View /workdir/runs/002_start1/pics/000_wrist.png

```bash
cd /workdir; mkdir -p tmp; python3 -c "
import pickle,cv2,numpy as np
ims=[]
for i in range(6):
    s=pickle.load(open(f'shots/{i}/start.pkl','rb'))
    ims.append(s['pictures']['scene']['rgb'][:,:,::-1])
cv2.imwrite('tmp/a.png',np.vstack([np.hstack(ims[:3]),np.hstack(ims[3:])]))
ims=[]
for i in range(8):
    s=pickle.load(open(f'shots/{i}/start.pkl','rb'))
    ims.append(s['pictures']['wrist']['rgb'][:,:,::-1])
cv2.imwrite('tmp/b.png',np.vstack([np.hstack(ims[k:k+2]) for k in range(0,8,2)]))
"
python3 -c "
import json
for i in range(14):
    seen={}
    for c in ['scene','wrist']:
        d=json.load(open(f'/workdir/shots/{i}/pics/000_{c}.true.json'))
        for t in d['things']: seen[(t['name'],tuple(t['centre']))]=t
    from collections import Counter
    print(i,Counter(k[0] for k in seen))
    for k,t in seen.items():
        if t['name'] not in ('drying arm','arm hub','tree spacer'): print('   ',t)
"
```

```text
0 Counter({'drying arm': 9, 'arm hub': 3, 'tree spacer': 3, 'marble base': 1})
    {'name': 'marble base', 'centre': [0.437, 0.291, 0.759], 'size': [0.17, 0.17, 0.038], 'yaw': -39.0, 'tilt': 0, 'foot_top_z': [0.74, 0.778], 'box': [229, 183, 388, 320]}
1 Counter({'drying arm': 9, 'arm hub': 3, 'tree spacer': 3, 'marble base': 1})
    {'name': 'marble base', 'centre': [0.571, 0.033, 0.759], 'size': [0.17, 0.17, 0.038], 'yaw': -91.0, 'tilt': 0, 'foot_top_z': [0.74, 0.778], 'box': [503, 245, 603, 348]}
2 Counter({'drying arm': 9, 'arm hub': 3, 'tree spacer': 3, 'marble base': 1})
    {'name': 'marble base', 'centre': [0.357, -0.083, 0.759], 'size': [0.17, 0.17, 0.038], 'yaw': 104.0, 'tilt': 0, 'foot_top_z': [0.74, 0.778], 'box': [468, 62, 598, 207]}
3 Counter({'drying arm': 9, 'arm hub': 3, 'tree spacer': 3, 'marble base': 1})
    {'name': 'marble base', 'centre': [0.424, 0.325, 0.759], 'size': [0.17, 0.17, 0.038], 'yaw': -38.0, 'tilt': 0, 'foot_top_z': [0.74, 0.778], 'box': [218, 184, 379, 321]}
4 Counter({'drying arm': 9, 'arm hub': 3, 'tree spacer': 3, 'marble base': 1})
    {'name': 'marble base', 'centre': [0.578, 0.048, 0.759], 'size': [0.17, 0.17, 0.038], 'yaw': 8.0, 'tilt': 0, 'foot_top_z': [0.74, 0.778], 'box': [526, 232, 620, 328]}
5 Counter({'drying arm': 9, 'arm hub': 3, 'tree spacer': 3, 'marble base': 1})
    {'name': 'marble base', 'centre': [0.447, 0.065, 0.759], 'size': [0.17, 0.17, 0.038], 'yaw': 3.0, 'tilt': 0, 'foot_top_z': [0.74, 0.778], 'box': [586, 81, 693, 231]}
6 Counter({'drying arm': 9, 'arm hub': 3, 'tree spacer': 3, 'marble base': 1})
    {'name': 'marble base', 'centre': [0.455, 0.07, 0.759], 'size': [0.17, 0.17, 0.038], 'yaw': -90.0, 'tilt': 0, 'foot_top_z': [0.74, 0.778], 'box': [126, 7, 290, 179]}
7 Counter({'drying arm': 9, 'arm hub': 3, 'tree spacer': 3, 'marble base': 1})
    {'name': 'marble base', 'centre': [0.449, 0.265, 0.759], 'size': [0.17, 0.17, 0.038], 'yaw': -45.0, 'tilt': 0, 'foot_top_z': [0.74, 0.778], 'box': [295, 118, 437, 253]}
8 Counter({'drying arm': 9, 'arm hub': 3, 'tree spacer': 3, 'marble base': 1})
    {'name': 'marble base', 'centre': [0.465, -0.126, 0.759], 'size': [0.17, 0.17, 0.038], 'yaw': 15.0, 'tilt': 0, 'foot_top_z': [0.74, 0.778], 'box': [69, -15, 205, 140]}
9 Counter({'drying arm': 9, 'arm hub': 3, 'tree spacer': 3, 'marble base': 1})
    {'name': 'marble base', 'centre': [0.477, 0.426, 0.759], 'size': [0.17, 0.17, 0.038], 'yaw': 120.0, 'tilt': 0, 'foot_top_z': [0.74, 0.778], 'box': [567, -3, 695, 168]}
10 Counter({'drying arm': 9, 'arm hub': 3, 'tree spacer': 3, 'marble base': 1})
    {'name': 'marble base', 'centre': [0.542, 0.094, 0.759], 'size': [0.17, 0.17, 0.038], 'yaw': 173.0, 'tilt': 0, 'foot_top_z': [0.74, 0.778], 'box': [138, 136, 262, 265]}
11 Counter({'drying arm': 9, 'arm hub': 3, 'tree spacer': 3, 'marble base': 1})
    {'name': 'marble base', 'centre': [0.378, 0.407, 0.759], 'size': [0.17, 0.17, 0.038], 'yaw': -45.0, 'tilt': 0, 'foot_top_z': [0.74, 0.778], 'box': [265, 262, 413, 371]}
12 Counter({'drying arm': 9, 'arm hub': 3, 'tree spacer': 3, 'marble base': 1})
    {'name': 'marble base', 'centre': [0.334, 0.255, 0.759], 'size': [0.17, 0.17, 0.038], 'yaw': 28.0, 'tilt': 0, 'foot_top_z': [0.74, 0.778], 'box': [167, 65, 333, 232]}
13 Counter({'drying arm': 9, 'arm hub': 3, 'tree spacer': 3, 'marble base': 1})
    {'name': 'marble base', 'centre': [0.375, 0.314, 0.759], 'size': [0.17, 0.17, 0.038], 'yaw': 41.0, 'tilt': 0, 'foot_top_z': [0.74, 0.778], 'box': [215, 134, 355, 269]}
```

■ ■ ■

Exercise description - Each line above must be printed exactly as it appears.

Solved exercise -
View /workdir/runs/002_start1/pics/000_wrist.png

```bash
cd /workdir; mkdir -p tmp; python3 -c "
import pickle,cv2,numpy as np
ims=[]
for i in range(6):
    s=pickle.load(open(f'shots/{i}/start.pkl','rb'))
    ims.append(s['pictures']['scene']['rgb'][:,:,::-1])
cv2.imwrite('tmp/a.png',np.vstack([np.hstack(ims[:3]),np.hstack(ims[3:])]))
ims=[]
for i in range(8):
    s=pickle.load(open(f'shots/{i}/start.pkl','rb'))
    ims.append(s['pictures']['wrist']['rgb'][:,:,::-1])
cv2.imwrite('tmp/b.png',np.vstack([np.hstack(ims[k:k+2]) for k in range(0,8,2)]))
"
python3 -c "
import json
for i in range(14):
    seen={}
    for c in ['scene','wrist']:
        d=json.load(open(f'/workdir/shots/{i}/pics/000_{c}.true.json'))
        for t in d['things']: seen[(t['name'],tuple(t['centre']))]=t
    from collections import Counter
    print(i,Counter(k[0] for k in seen))
    for k,t in seen.items():
        if t['name'] not in ('drying arm','arm hub','tree spacer'): print('   ',t)
"
```

```text
0 Counter({'drying arm': 9, 'arm hub': 3, 'tree spacer': 3, 'marble base': 1})
    {'name': 'marble base', 'centre': [0.437, 0.291, 0.759], 'size': [0.17, 0.17, 0.038], 'yaw': -39.0, 'tilt': 0, 'foot_top_z': [0.74, 0.778], 'box': [229, 183, 388, 320]}
1 Counter({'drying arm': 9, 'arm hub': 3, 'tree spacer': 3, 'marble base': 1})
    {'name': 'marble base', 'centre': [0.571, 0.033, 0.759], 'size': [0.17, 0.17, 0.038], 'yaw': -91.0, 'tilt': 0, 'foot_top_z': [0.74, 0.778], 'box': [503, 245, 603, 348]}
2 Counter({'drying arm': 9, 'arm hub': 3, 'tree spacer': 3, 'marble base': 1})
    {'name': 'marble base', 'centre': [0.357, -0.083, 0.759], 'size': [0.17, 0.17, 0.038], 'yaw': 104.0, 'tilt': 0, 'foot_top_z': [0.74, 0.778], 'box': [468, 62, 598, 207]}
3 Counter({'drying arm': 9, 'arm hub': 3, 'tree spacer': 3, 'marble base': 1})
    {'name': 'marble base', 'centre': [0.424, 0.325, 0.759], 'size': [0.17, 0.17, 0.038], 'yaw': -38.0, 'tilt': 0, 'foot_top_z': [0.74, 0.778], 'box': [218, 184, 379, 321]}
4 Counter({'drying arm': 9, 'arm hub': 3, 'tree spacer': 3, 'marble base': 1})
    {'name': 'marble base', 'centre': [0.578, 0.048, 0.759], 'size': [0.17, 0.17, 0.038], 'yaw': 8.0, 'tilt': 0, 'foot_top_z': [0.74, 0.778], 'box': [526, 232, 620, 328]}
5 Counter({'drying arm': 9, 'arm hub': 3, 'tree spacer': 3, 'marble base': 1})
    {'name': 'marble base', 'centre': [0.447, 0.065, 0.759], 'size': [0.17, 0.17, 0.038], 'yaw': 3.0, 'tilt': 0, 'foot_top_z': [0.74, 0.778], 'box': [586, 81, 693, 231]}
6 Counter({'drying arm': 9, 'arm hub': 3, 'tree spacer': 3, 'marble base': 1})
    {'name': 'marble base', 'centre': [0.455, 0.07, 0.759], 'size': [0.17, 0.17, 0.038], 'yaw': -90.0, 'tilt': 0, 'foot_top_z': [0.74, 0.778], 'box': [126, 7, 290, 179]}
7 Counter({'drying arm': 9, 'arm hub': 3, 'tree spacer': 3, 'marble base': 1})
    {'name': 'marble base', 'centre': [0.449, 0.265, 0.759], 'size': [0.17, 0.17, 0.038], 'yaw': -45.0, 'tilt': 0, 'foot_top_z': [0.74, 0.778], 'box': [295, 118, 437, 253]}
8 Counter({'drying arm': 9, 'arm hub': 3, 'tree spacer': 3, 'marble base': 1})
    {'name': 'marble base', 'centre': [0.465, -0.126, 0.759], 'size': [0.17, 0.17, 0.038], 'yaw': 15.0, 'tilt': 0, 'foot_top_z': [0.74, 0.778], 'box': [69, -15, 205, 140]}
9 Counter({'drying arm': 9, 'arm hub': 3, 'tree spacer': 3, 'marble base': 1})
    {'name': 'marble base', 'centre': [0.477, 0.426, 0.759], 'size': [0.17, 0.17, 0.038], 'yaw': 120.0, 'tilt': 0, 'foot_top_z': [0.74, 0.778], 'box': [567, -3, 695, 168]}
10 Counter({'drying arm': 9, 'arm hub': 3, 'tree spacer': 3, 'marble base': 1})
    {'name': 'marble base', 'centre': [0.542, 0.094, 0.759], 'size': [0.17, 0.17, 0.038], 'yaw': 173.0, 'tilt': 0, 'foot_top_z': [0.74, 0.778], 'box': [138, 136, 262, 265]}
11 Counter({'drying arm': 9, 'arm hub': 3, 'tree spacer': 3, 'marble base': 1})
    {'name': 'marble base', 'centre': [0.378, 0.407, 0.759], 'size': [0.17, 0.17, 0.038], 'yaw': -45.0, 'tilt': 0, 'foot_top_z': [0.74, 0.778], 'box': [265, 262, 413, 371]}
12 Counter({'drying arm': 9, 'arm hub': 3, 'tree spacer': 3, 'marble base': 1})
    {'name': 'marble base', 'centre': [0.334, 0.255, 0.759], 'size': [0.17, 0.17, 0.038], 'yaw': 28.0, 'tilt': 0, 'foot_top_z': [0.74, 0.778], 'box': [167, 65, 333, 232]}
13 Counter({'drying arm': 9, 'arm hub': 3, 'tree spacer': 3, 'marble base': 1})
    {'name': 'marble base', 'centre': [0.375, 0.314, 0.759], 'size': [0.17, 0.17, 0.038], 'yaw': 41.0, 'tilt': 0, 'foot_top_z': [0.74, 0.778], 'box': [215, 134, 355, 269]}
```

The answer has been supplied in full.